O termo evolução em nenhum momento pode ser usado como correspondente à transformação direta de uma linhagem de organismos vivos em outra mais complexa. Nos diagramas utilizados para representar as relações de parentesco entre as espécies, que funcionam como reconstruções da história evolutiva, nenhum organismo pode ser interpretado como ancestral direto de outro “acima” dele. Nesses diagramas ramificados, chamados árvores filogenéticas ou cladogramas, todos os grupos biológicos são posicionados como terminais – inclusive as espécies fósseis, já extintas. Como é impossível determiná-los com precisão, os ancestrais são sempre considerados entidades hipotéticas, não diretamente reconhecíveis. No exemplo da evolução dos hominídeos, o Homo sapiens é posicionado dentro do grupo dos primatas, mais próximo de outras espécies do gênero Homo (entre eles, o Homo neanderthalensis) do que de outros gêneros de hominídeos.

Nenhuma espécie “se transforma” em outra durante a evolução. Espécies novas surgem a partir de populações ancestrais, que não necessariamente deixam de existir após o evento de especiação. O aparecimento de uma barreira geográfica, como um rio, o soerguimento de uma montanha ou mesmo uma grande árvore caída no meio da floresta, é capaz de dividir uma população de uma espécie em dois grupos menores, os quais, uma vez desconectados, poderão responder às pressões evolutivas em separado. Essa disjunção talvez resulte no surgimento de espécies diferentes, que serão aparentadas àquela que ficou do outro lado do rio, ou filogeneticamente próximas.
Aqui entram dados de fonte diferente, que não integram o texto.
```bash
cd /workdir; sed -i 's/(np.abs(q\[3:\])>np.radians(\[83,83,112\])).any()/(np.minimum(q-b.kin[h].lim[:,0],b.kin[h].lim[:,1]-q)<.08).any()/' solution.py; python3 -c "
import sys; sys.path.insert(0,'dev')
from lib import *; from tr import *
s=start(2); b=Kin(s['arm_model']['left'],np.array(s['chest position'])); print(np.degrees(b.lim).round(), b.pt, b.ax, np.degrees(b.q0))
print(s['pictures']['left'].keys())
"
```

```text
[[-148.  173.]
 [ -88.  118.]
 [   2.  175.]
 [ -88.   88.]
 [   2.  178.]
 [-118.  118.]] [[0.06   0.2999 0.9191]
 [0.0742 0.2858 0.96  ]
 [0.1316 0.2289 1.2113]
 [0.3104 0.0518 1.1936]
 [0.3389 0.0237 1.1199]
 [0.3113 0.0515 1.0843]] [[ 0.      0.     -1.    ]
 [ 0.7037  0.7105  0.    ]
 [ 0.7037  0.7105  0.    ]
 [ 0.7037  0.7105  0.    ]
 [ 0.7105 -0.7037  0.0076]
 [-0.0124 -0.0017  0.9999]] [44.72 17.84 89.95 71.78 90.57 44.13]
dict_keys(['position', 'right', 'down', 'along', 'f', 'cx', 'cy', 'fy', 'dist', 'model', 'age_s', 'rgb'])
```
Diferente do que sugere a iconografia da evolução, a espécie ancestral não é substituída pela espécie que surge, o que, entretanto, não a livra da possibilidade de extinção, já que todos os organismos estão sujeitos às pressões do ambiente. Porções das populações podem perecer, outras talvez sobrevivam, e o processo de descendência com modificação continua, indefinidamente. Os dinossauros, por exemplo, desapareceram apenas parcialmente, apesar de considerados extintos por quase toda a mídia e pelos divulgadores das ciências. Na verdade, as aves ancestrais dos pássaros que voam hoje são parte de um grupo de dinossauros de menor porte, leves e rápidos, os terópodes. Nas recentes classificações filogenéticas, o grupo das aves é considerado evolutivamente aparentado aos demais dinossauros. Juntos, constituem o grupo natural Dinosauria (assim, ao comermos uma coxa de frango no almoço, estamos devorando um remanescente de dinossauro).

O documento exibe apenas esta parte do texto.